No 10: Andruw Jones  

With his unmatched defensive skills and home-run-happy tendencies, Andruw Jones is unquestionably the best center fielder of the last 10 years.    

His pre-historic, yet highly effective, approach to positioning himself in the outfield—combined with his strong and accurate arm—make him one of the finer defensive specimens the league has ever seen.

It should come as no surprise that ESPN's Baseball Tonight ranked Jones as the best defensive center fielder of all time just a few years back.  

Andruw Jones plays a shallower center field than anyone since World War II. He can afford to do this because he's so damn good at getting back. Jones is willing to bank on the fact that he'll be able to chase down any ball that is hit deep in his territory—a pretty ballsy move given the slug-happy tendencies of modern-day hitters.     

This shallow style of positioning, which originated back in the dead-ball era (1903-1918), allows for the outfielder to regularly turn bloop singles and line drives into outs. As such, Jones is fully prepared to grab balls that others would have no chance at. 

He has brought an ancient style of shallow outfield positioning back from the grave, during an era of baseball that is known for deep-ball hitters.               

While Jones' throwback style results in balls occasionally flying over his head, he makes up for it by regularly taking away shallow base hits. Furthermore, his first step is so good that he gets to a lot of deep shots that appear to be out of his range—and his arm is strong enough to keep runners honest, even when long balls drop in.

Admittedly, Jones' defensive abilities have withered somewhat in recent years—however, this has been counteracted by an impressive surge in his offensive prowess.

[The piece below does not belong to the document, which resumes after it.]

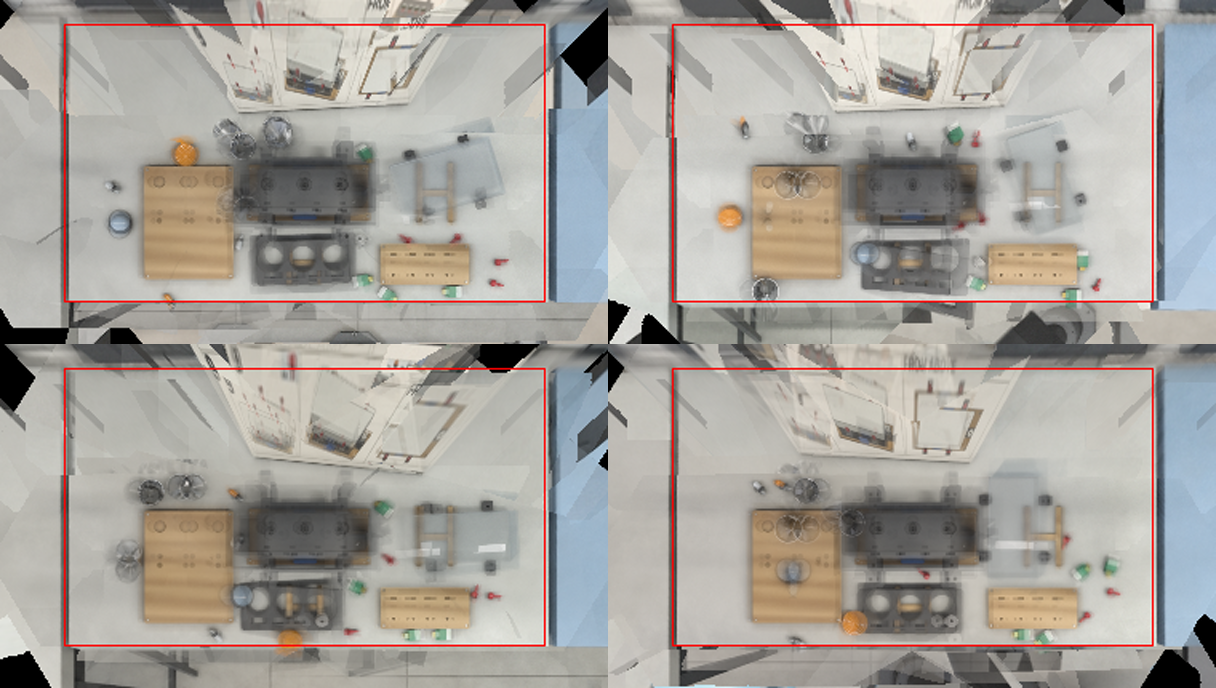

Jones is always going to hit below the league average and do his best Rob Deer impression when it comes to whiffing the ball. But his power numbers in recent years have drastically improved. He hit 51 homers in '05 and 129 RBI in '06—both career highs.

He's whacked 30 or more dingers in seven different seasons throughout his tenure in the league, and will most likely eclipse the career 400-home-run mark by the time he hangs up his cleats.

Andruw Jones has been past his prime on the defensive end for some time now, though at his peak, he was as good as it gets. This, coupled with his impressive offensive production since the turn of the millennium, allows for Jones' inclusion as one of the 10 best center fielders to ever play the game.

 

No 9: Kirby Puckett  

When I think of Kirby Puckett, I think of him braced up against the glass at the Metrodome, jumping at exactly the right time to pull a home run into his glove—and the excited fans in the frame behind him.     

What an amazing player Kirby was. He was the heart and soul of those two championship Twins teams in '87 and '91.     

Kirby could do a lot of other things besides jam himself up against the glass like a hockey player: he could hit, throw, and field a baseball pretty damn well, too.    

Kirby's defensive abilities were his first sign of brilliance. In his rookie year of 1984, Kirby led the American league with 16 assists, and increased his number of victims to 19 the following season.

Baserunners clearly caught on to Puckett's reliable arm, as he never reached those kind of totals again, yet still managed to win six Gold Glove Awards in his shortened 12-year career.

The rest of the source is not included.